The participant ID is only useful in the context of a single Zoom meeting. There’s currently no way to retrieve user information from the Zoom Apps SDK. When installing, our app requests the permission “View your user information/user:read” (see “Scopes” under your app listing) and uses the user ID to make a request server-side to the /users/me endpoint on the Zoom API to retrieve user information.

The Zoom team has been working on shipping a participantUUID that will be consistent across breakout rooms (technically breakout rooms are different meetings, so a participant’s participant ID changes between rooms today)

Hope this helps.

Oliver

1 Like

@om7 Thanks for your input here. Let me know if you have any questions @greyoung.

No questions here @MaxM, but as a whole I think it would be great to standardize the information/permissions needed for developers to access certain pieces of data, especially participants.

@greyoung Thanks for that feedback. I’ll work with our documentation team to have these details clarified in our docs.

In the meantime, you should be able to use the getUserContextAPI to to get the participantUUID which should limit the permissions you need to use for your app.

It seems the question about host requirements we’re not answered.

I’m wondering if a co-host can run the getMeetingParticipants() method and retrieve the same data as the meeting owner (host). This is crucial to our use case.

The co-host may not be logged in to a Zoom account either, but is assigned as co-host when joining the meeting.

We are working on allowing co-hosts to get more extensive meeting data. Can you please share more about your use-case?

It seems that the getMeetingParticipants() method now requires the owner role? This method returns Error: No Permission for this API. [code:80003, reason:require_meeting_owner_role] when calling it as a host.

The use case that I want to use this for is for providing a guided with a UI way to configure breakout rooms. When I am a host (and not an owner), I am unable to programmatically assign users to a breakout rooms, because their user info is not returned from the breakout room related methods either.

The method assignParticipantToBreakoutRoom says that it supports the host and co-host role. But I can’t find a way as a meeting host to get the participantIDs that to pass as a parameter for this method. Am I missing something?

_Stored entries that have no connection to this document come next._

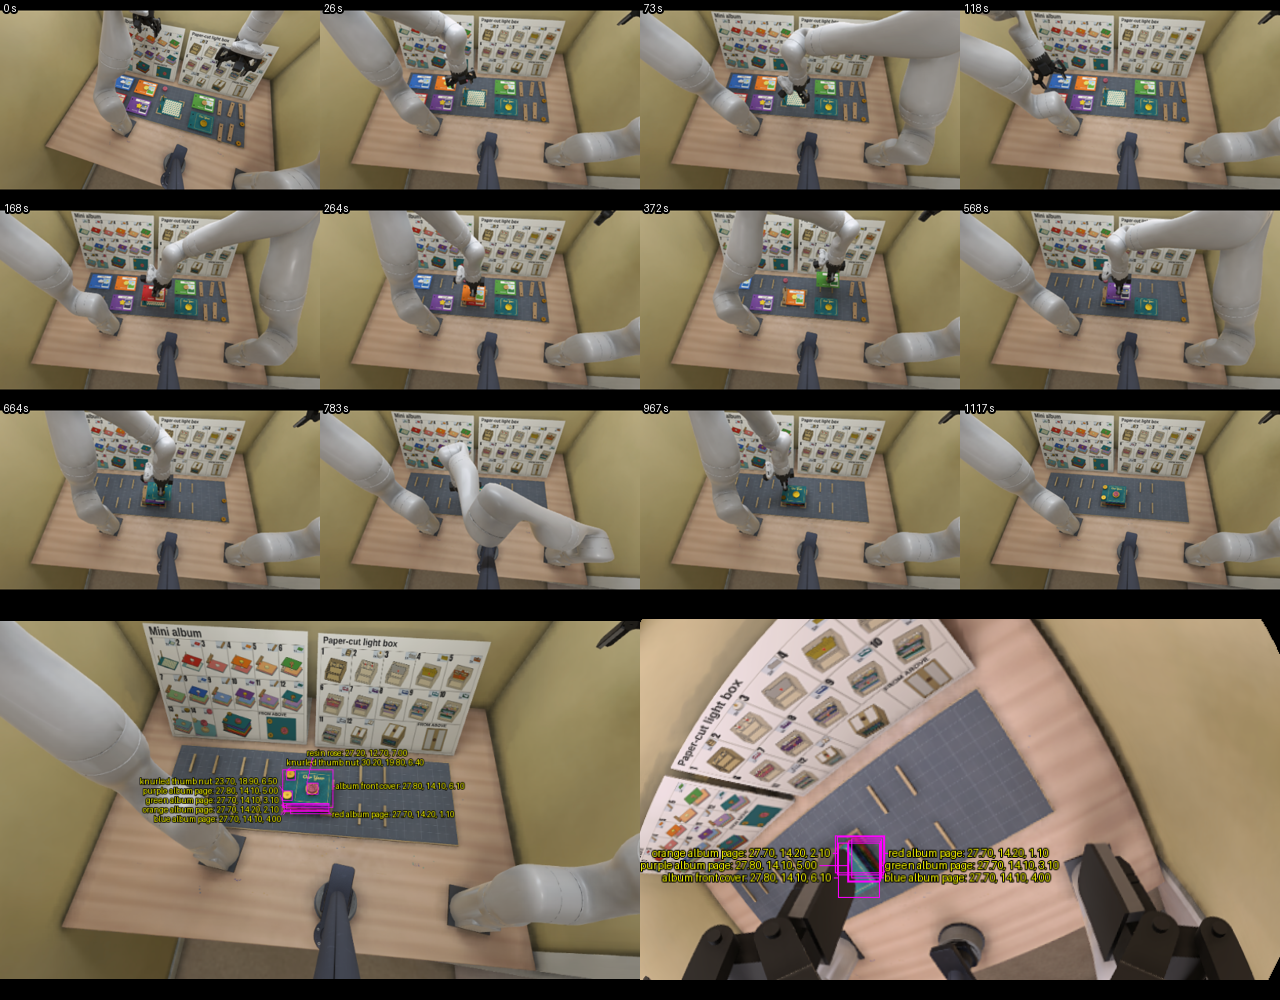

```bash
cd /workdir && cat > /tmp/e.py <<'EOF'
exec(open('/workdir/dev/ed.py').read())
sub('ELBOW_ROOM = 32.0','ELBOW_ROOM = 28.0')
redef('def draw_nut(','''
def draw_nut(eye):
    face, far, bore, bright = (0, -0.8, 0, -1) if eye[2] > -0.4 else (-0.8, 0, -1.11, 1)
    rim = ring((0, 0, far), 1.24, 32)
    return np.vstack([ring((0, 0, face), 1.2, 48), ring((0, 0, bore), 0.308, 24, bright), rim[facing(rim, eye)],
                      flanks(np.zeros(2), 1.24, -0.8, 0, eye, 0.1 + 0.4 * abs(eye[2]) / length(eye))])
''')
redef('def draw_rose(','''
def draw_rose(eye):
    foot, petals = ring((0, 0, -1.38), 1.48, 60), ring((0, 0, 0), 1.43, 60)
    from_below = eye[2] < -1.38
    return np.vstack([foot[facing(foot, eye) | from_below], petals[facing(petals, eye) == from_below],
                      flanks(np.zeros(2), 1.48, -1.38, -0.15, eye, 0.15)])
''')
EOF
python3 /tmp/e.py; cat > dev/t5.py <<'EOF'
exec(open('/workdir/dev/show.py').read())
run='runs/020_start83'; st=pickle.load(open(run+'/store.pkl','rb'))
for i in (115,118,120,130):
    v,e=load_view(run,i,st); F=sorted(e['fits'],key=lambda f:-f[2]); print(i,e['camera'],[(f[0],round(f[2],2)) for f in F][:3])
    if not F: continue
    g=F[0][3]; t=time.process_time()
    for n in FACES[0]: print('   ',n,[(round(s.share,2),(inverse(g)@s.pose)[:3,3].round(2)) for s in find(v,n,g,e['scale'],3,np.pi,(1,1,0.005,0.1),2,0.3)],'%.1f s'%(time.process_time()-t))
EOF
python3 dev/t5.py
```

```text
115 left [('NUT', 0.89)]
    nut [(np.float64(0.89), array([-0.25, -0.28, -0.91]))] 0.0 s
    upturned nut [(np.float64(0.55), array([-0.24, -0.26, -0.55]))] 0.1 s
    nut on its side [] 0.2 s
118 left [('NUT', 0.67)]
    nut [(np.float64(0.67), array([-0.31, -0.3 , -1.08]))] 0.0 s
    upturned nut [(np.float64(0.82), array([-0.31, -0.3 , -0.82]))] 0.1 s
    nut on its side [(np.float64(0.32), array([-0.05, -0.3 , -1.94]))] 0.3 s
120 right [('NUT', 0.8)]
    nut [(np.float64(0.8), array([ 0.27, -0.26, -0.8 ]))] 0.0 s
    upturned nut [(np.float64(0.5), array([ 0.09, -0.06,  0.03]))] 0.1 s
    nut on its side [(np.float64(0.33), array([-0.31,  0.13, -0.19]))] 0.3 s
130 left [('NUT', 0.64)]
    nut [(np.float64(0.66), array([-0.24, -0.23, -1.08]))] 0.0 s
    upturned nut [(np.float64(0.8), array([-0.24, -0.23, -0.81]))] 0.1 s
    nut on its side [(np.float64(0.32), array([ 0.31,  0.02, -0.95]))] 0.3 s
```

This is frustrating because it will effectively make the my app unusable for any person who did not originally schedule the meeting, which is also unable to changed inside of a meeting. Shouldn’t having the host role be enough?

Please let me know if I am missing a way to do this, or if there is any way zoom can support this use case. Thanks

3 Likes

Considering that the participants list (at least display names) are visible even to guests, I can’t understand why this information is locked to the meeting owner only. Not even the host can retrieve it, claimed or assigned as host, as far as I understand it.

The Meeting SDK doesn’t have this type of restriction. The .getAttendeeslist() is available to guests, that is neither co-host nor host.

This is blocking my entire use case: counting the total number of attendees by a number in their display names.

I’m keen on building a Zoom App, to render my app directly inside the Zoom client. As of now, I have a web app which signs in an additional participant for this single purpose.

1 Like

According to this comment from a staff member, it seems like owner is synonymous to both host and co-host. Is this correct?

Edit: It is not correct. I tried it myself. Here’s what I found. tl;dr: owner means meeting owner, and is not synonymous with host nor co-host.

1 Like

We are aiming to shift the permission to host this year

2 Likes

Thank you Evgeny! This will be an important and dramatic improvement!